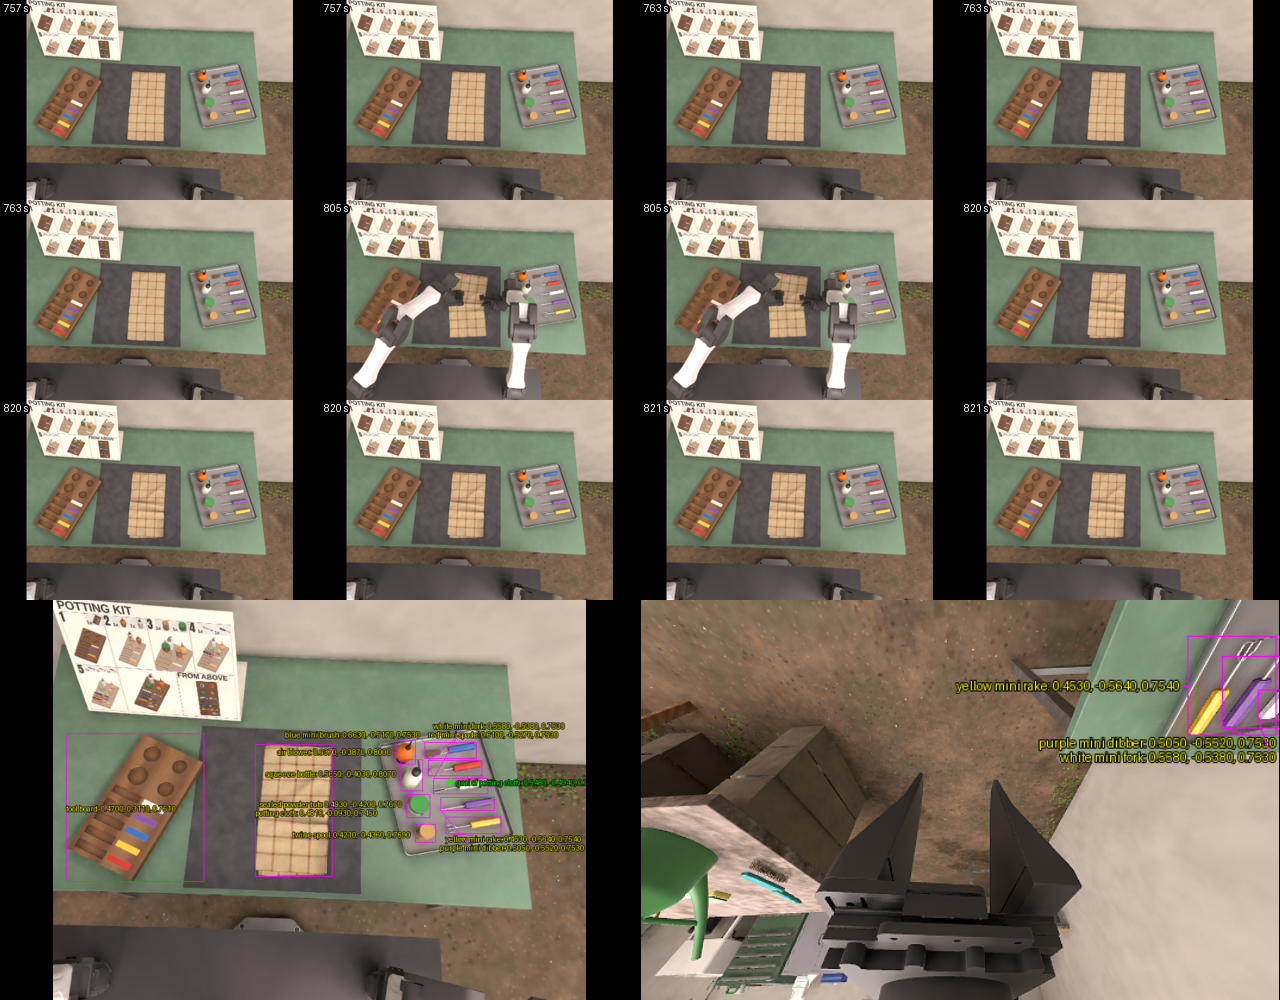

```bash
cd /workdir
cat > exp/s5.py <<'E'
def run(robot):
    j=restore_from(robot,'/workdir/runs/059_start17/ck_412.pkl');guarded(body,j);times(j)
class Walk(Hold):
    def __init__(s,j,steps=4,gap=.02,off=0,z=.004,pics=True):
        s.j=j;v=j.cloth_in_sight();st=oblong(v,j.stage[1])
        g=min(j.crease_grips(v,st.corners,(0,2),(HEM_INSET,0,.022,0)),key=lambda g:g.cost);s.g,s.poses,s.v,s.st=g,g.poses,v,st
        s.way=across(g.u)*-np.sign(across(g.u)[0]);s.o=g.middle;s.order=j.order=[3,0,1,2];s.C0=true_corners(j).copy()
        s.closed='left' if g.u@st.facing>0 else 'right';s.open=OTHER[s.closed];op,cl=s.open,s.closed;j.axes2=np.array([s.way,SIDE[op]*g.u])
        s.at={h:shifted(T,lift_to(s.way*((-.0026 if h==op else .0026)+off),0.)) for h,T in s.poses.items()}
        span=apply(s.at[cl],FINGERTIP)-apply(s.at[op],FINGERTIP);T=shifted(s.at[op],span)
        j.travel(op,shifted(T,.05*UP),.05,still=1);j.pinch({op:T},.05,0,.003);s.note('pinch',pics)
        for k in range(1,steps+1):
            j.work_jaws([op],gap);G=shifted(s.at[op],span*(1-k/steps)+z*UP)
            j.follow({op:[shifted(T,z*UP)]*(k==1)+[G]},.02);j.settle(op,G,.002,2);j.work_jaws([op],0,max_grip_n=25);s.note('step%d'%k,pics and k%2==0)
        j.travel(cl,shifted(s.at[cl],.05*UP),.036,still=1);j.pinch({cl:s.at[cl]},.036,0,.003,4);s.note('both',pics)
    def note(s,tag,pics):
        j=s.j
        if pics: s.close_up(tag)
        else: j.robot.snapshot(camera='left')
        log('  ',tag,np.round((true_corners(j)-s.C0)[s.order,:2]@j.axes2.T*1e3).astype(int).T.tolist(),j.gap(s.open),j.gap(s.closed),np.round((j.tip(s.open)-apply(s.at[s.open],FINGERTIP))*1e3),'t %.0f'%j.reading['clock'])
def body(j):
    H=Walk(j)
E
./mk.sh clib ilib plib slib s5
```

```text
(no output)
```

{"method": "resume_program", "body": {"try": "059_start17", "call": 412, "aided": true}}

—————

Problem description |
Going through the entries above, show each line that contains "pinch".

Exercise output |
        j.travel(op,shifted(T,.05*UP),.05,still=1);j.pinch({op:T},.05,0,.003);s.note('pinch',pics)
        j.travel(cl,shifted(s.at[cl],.05*UP),.036,still=1);j.pinch({cl:s.at[cl]},.036,0,.003,4);s.note('both',pics)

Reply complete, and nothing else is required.